A £2.7 million project to provide Derriford Hospital with a state-of-the-art stem cell transplant unit has reached completion.
The key aim of the project was to create a ten-bedroom unit for use by immunocompromised patients which would replace the current facilities which no longer met patient expectations. Work began on the newly named ‘Bracken Unit’ in November 2012 and reached completion in June 2013.
Mansell was the main contractor on the project, whilst HLM Architects provided all architectural services on the site.
Commenting on the project, Plymouth Hospitals NHS Trust Service Planner, Philip Emerson, said:
“The existing facility was built during the 1980s, but it had since reached the end of its lifespan and was no longer up to standard. This project was about providing new and improved facilities for patients within a better environment.
“We removed the existing six rooms and increased them to ten barrier protection rooms, which have been specifically designed for patients who are vulnerable to infections. The rooms provide a clean air environment free of pathogens and offers en-suite facilities which were not previously available in this unit.

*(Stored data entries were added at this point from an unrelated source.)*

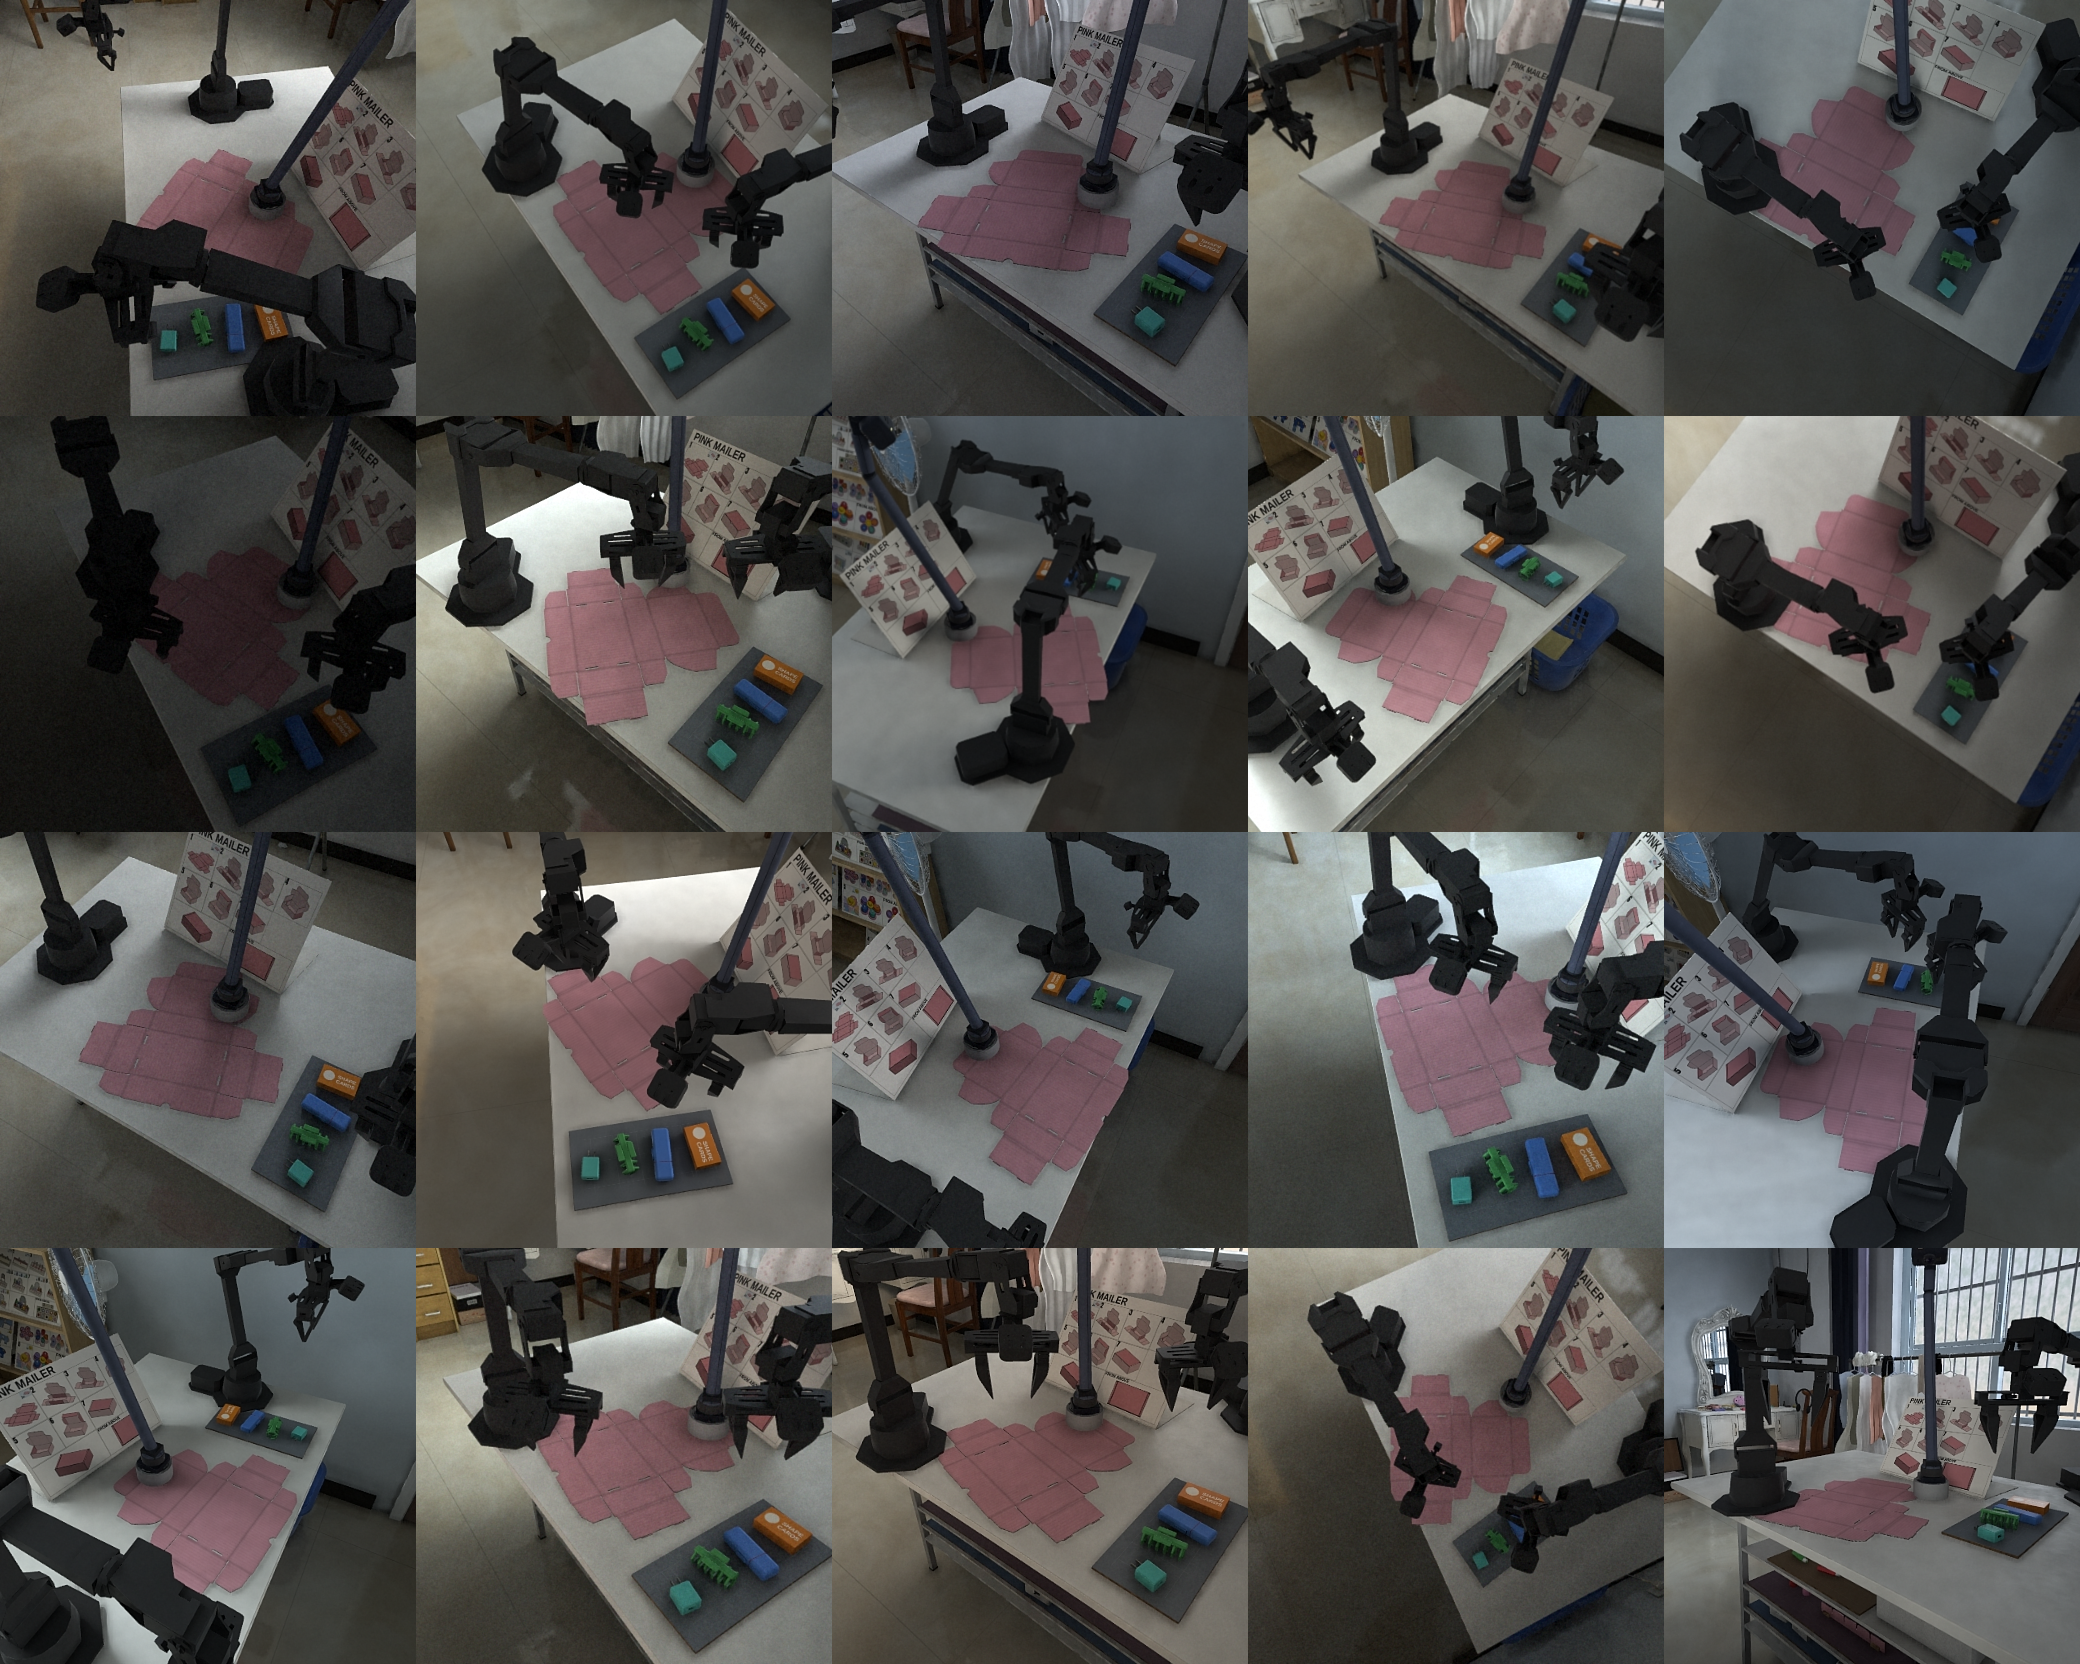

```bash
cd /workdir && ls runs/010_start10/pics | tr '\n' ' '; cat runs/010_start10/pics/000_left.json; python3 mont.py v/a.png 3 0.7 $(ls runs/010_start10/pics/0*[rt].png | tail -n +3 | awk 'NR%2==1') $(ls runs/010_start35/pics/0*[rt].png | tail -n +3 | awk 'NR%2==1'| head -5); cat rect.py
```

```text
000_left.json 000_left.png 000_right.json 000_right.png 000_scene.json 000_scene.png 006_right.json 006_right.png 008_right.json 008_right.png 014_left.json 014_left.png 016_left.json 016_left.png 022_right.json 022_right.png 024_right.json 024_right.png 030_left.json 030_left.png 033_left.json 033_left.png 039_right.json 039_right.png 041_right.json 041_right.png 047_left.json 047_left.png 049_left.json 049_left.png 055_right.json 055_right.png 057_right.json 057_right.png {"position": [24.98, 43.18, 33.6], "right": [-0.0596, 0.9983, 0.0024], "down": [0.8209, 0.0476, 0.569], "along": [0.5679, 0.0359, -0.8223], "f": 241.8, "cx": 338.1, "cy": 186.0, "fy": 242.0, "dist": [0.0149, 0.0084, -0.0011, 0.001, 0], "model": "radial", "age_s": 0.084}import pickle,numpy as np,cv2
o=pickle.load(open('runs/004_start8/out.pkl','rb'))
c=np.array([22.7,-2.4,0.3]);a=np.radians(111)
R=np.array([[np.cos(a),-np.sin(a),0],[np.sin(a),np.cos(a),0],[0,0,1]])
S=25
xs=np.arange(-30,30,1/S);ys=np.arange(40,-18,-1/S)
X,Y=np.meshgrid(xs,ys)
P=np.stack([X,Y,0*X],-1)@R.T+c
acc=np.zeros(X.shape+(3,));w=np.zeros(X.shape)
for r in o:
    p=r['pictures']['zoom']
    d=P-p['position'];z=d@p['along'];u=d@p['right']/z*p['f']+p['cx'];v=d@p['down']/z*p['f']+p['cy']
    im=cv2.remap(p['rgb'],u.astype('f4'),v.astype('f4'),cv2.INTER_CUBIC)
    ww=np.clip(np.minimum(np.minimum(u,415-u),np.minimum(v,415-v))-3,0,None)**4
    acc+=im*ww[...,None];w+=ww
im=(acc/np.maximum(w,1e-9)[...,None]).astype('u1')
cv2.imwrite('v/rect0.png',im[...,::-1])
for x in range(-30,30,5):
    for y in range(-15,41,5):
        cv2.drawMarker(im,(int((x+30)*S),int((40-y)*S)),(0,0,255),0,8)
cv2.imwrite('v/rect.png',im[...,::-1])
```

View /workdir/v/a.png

“The original rooms were quite small and cramped, so we have corrected this and the unit looks fantastic.”
“The main area of the unit opened in April, however the project continued for another two months whilst some work was undertaken to extend a separate ward to provide additional accommodation.”
Discussing the opening of the unit in April 2013, ward manager, Sharon Raymond, said:
“I came in to smiles and laughter and both the patients and staff were just so happy. We had patients grinning from ear to ear when they saw the new unit. It is a big step forward for us and the start of something really quite special.”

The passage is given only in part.